Journalism has been defined as the process of disseminating news and information. Although originally, journalism must have been the purview of the town crier, journalism that is more recent was published in books, newspapers, and magazines, and letter broadcast on radio and television. The most modern forms of journalism take advantage of all technological forms of communication, including website publishing, email, and streaming channels. In tandem with technology, journalistic media has evolved as well. Photojournalists communicate through captured images. Today, those that report news and information about data and analysis are known as data journalists. One of their primary tools is data visualization.

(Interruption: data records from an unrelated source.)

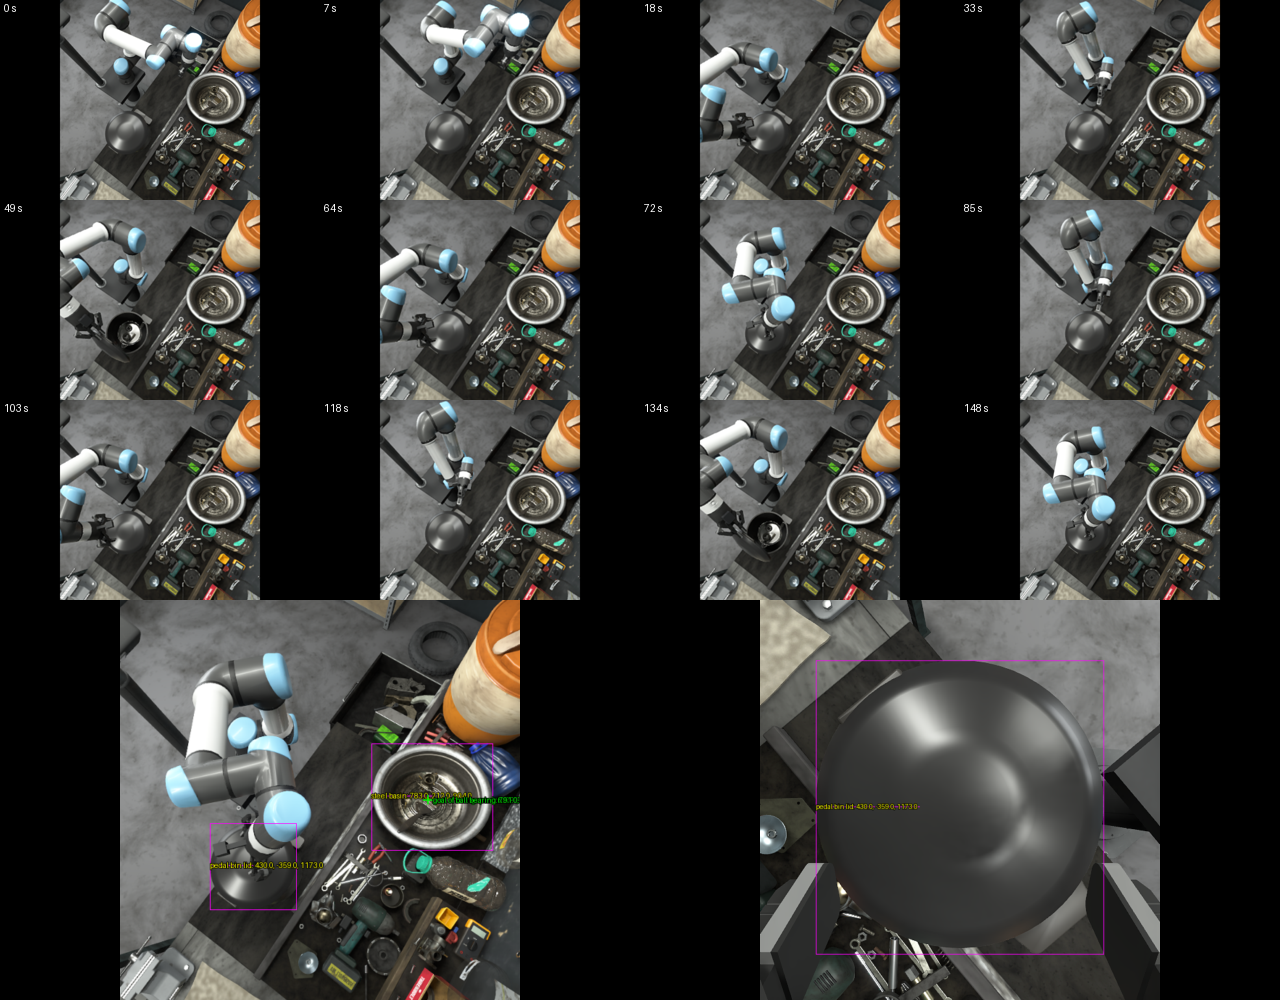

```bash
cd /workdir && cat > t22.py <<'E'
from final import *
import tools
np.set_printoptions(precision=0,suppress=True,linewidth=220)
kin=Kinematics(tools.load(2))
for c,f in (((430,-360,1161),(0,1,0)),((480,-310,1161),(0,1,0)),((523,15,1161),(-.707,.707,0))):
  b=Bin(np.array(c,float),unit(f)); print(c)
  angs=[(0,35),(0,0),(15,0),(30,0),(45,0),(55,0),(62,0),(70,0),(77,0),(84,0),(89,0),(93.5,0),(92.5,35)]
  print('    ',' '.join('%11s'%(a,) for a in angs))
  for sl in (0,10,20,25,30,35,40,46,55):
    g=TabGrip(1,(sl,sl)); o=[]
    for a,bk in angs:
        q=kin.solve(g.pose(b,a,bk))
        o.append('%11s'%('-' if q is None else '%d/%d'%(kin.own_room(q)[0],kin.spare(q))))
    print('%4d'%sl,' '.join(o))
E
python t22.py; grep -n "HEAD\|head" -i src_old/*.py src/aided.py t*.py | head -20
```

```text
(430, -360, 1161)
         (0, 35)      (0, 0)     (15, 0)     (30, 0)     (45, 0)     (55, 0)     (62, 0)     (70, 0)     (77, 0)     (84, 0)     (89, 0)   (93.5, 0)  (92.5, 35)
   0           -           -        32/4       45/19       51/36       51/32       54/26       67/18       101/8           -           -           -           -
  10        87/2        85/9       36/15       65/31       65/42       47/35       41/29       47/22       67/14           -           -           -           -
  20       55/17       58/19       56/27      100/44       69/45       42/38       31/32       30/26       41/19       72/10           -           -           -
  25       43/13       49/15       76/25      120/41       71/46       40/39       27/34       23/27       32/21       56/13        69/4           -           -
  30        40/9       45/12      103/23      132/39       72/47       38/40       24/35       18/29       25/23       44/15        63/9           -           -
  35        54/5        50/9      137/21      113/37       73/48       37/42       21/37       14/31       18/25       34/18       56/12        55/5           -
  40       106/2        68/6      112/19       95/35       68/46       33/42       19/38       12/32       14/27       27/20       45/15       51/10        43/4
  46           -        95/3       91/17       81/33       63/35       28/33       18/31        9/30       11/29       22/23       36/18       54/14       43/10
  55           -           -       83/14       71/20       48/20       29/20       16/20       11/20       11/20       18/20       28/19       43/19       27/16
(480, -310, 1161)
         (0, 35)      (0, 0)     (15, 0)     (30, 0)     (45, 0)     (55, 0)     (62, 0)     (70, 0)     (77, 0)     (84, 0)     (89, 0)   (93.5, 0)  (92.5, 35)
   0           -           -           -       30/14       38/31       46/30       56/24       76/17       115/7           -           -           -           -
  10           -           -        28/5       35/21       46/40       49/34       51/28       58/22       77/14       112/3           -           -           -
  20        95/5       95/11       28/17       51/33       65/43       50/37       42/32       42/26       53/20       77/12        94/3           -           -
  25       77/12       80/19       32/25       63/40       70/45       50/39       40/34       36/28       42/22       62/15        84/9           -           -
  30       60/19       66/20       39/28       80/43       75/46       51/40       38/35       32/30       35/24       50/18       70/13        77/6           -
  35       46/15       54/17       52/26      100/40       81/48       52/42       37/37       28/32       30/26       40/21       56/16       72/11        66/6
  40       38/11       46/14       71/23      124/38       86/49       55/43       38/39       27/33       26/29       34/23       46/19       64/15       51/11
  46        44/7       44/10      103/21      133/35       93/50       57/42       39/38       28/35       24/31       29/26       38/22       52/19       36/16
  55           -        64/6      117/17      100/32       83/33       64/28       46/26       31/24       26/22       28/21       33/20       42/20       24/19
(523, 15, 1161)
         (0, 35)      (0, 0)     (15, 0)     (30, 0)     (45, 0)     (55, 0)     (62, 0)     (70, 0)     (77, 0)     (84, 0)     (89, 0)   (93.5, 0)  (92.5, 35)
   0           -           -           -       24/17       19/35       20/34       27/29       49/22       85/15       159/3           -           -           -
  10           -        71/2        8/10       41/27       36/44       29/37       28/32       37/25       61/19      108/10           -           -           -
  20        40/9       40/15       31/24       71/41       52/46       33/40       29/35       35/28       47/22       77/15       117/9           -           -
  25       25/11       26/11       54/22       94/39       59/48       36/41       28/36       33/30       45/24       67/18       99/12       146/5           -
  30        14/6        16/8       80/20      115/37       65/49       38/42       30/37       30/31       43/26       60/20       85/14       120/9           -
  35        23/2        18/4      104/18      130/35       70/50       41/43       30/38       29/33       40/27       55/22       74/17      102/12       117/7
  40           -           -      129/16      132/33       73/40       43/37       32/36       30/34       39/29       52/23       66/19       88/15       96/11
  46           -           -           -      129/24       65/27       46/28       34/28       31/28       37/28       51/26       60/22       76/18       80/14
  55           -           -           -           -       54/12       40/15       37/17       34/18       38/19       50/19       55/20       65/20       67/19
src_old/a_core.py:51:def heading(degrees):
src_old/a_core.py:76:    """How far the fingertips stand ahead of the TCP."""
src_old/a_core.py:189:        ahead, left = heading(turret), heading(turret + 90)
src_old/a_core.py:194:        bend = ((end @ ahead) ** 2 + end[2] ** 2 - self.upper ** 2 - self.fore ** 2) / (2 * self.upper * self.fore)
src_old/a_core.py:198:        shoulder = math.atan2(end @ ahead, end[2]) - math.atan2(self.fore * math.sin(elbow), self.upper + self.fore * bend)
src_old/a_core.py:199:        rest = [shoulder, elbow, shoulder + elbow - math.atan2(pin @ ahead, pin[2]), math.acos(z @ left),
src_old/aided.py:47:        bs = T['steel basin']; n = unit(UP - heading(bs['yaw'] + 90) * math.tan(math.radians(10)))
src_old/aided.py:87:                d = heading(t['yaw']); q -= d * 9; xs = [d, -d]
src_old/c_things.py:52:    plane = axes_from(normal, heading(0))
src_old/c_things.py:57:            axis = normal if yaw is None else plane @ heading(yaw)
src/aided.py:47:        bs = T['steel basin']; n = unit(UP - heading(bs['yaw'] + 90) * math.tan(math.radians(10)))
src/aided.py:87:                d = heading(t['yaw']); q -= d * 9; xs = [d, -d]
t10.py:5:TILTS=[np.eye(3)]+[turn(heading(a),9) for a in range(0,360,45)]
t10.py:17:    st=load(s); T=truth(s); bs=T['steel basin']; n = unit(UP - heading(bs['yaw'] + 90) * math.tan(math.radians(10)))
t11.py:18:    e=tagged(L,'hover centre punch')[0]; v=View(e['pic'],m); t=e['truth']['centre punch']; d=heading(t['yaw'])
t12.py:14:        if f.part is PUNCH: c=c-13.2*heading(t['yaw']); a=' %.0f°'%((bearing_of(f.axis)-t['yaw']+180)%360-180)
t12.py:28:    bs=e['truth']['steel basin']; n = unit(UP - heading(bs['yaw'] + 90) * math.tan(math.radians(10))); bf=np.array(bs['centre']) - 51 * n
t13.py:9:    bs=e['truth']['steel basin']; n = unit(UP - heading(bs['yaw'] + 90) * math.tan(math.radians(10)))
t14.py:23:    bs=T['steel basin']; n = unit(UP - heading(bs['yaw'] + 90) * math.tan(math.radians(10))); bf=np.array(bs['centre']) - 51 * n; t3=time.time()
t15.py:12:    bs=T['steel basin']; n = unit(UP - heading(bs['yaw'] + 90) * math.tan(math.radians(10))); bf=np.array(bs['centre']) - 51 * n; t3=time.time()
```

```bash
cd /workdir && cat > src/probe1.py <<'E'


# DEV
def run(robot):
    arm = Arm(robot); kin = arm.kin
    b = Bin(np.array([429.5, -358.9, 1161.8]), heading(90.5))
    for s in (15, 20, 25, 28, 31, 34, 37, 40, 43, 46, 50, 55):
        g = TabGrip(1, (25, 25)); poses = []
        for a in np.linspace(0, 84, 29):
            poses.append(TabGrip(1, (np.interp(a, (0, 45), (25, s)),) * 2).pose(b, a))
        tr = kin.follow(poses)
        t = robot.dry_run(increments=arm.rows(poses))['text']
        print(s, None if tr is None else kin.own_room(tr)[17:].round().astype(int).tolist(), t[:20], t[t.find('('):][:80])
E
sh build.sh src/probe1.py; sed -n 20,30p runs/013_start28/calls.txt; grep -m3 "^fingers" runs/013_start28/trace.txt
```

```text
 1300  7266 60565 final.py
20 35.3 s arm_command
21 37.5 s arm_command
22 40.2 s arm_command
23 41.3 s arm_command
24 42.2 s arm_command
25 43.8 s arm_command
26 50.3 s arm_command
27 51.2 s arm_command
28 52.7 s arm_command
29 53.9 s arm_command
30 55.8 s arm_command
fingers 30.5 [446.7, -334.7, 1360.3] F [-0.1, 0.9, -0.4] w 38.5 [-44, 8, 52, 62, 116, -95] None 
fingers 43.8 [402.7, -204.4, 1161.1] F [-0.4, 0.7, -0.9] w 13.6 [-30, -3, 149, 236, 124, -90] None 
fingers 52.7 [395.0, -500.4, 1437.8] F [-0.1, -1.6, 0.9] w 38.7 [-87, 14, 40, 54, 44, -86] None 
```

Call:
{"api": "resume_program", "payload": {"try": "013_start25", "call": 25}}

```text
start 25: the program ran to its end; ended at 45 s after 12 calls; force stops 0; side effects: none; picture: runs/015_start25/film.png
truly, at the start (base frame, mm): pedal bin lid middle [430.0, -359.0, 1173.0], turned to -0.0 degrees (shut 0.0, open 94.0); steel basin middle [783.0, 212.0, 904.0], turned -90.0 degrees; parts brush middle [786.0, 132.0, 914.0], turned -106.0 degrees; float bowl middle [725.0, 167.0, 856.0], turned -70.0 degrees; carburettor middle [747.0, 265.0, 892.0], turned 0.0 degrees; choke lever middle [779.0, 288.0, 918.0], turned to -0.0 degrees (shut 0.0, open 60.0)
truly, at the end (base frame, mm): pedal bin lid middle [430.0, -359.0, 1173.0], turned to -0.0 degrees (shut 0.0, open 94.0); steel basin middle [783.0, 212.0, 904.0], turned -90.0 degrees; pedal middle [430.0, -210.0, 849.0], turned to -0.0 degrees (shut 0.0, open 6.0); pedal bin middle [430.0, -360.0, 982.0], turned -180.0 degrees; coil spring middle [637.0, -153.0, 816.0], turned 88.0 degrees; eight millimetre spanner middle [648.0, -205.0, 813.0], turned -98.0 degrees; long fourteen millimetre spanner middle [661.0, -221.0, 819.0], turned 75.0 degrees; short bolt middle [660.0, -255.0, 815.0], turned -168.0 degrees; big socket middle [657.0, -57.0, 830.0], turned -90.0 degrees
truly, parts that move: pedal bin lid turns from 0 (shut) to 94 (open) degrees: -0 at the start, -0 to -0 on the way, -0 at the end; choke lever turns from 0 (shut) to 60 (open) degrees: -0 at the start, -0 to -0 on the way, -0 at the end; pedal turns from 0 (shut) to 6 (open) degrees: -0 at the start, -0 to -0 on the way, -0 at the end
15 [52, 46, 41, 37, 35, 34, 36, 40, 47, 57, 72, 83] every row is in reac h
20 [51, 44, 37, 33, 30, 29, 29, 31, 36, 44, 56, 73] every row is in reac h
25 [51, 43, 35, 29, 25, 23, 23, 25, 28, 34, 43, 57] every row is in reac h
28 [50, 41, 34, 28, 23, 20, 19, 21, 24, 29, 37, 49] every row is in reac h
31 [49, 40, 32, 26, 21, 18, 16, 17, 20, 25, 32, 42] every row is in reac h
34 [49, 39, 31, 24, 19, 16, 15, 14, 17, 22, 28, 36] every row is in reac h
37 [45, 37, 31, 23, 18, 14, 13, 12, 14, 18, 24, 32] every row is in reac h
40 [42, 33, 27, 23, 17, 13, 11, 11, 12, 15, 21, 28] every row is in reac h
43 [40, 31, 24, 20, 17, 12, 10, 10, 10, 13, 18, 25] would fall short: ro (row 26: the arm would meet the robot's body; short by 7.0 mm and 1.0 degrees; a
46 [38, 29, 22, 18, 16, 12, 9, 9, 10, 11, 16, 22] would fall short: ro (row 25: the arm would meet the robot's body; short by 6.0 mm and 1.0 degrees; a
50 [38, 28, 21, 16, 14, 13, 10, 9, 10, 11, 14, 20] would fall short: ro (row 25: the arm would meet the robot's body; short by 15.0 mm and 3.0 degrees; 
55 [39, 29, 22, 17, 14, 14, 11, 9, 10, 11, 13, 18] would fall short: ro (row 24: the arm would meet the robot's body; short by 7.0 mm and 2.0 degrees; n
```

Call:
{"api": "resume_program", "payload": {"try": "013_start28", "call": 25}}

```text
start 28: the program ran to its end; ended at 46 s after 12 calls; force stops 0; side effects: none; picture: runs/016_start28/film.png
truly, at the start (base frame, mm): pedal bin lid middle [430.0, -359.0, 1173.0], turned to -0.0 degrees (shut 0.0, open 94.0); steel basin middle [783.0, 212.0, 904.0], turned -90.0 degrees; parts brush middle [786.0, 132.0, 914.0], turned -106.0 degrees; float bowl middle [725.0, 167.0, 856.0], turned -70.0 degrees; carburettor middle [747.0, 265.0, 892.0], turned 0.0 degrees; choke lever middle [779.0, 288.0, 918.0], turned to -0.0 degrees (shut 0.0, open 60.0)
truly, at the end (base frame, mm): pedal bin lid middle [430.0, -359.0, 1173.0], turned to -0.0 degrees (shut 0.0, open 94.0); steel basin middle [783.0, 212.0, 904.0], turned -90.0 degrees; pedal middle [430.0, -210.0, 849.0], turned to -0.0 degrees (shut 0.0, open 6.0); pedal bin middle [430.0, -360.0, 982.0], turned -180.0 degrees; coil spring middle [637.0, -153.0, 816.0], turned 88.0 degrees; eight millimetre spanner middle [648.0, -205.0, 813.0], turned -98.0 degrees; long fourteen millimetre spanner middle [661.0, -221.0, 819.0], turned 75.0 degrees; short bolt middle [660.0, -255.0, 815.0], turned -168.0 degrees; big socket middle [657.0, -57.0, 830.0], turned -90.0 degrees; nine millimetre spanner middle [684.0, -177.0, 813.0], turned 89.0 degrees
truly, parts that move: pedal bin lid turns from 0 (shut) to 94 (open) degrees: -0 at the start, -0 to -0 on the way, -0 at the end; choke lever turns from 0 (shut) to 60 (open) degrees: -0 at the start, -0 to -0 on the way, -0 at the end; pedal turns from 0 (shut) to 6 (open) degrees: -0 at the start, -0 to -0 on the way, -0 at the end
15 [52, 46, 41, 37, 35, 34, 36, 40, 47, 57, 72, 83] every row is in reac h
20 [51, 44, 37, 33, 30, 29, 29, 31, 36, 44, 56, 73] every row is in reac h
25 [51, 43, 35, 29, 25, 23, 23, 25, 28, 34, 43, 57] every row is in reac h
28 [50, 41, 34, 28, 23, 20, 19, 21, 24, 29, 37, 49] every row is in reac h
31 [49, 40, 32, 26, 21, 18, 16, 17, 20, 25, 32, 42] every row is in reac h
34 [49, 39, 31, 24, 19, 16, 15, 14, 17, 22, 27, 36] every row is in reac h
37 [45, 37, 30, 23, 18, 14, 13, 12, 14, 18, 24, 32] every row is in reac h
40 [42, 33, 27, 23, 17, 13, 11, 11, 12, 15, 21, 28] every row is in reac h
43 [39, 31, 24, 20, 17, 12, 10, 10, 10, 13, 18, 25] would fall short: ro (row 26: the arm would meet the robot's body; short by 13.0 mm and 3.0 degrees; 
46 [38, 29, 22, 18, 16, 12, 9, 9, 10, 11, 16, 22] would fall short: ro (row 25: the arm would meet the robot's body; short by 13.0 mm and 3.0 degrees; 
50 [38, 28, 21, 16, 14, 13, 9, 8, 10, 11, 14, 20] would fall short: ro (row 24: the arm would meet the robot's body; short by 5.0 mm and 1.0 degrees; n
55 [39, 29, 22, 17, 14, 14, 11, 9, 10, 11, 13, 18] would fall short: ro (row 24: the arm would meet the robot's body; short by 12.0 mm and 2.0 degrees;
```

How Data Journalism differs from Photojournalism
Text-based media relied on the descriptive capabilities of language to communicate environments and events. Adding photographic images to text opened a completely new channel of information. It added all the myriad levels of detail that would otherwise be difficult or unwieldy to convey through text. At that time, the adage “a picture is worth a thousand words” came into its own. However, in the information age, modern journalists had to devise a way to represent data in the same compelling manner as photographs represented people, places, and physical actions. Early pioneers of data journalism such as The Journal, did this by presenting data using representational pictures and diagrams.
Data Visualization Elements
Visualizations have to be simple in order to convey their information is a quick, concise manner. Designers use the different design parameters to present different dimensions of the data. In this way, the audience will see the visualization, and quickly understand the story told by the data. The design parameters include:
- Position – location of objects on the diagram. A change in height could represent a value change while a change in left-to-right position could represent a time difference.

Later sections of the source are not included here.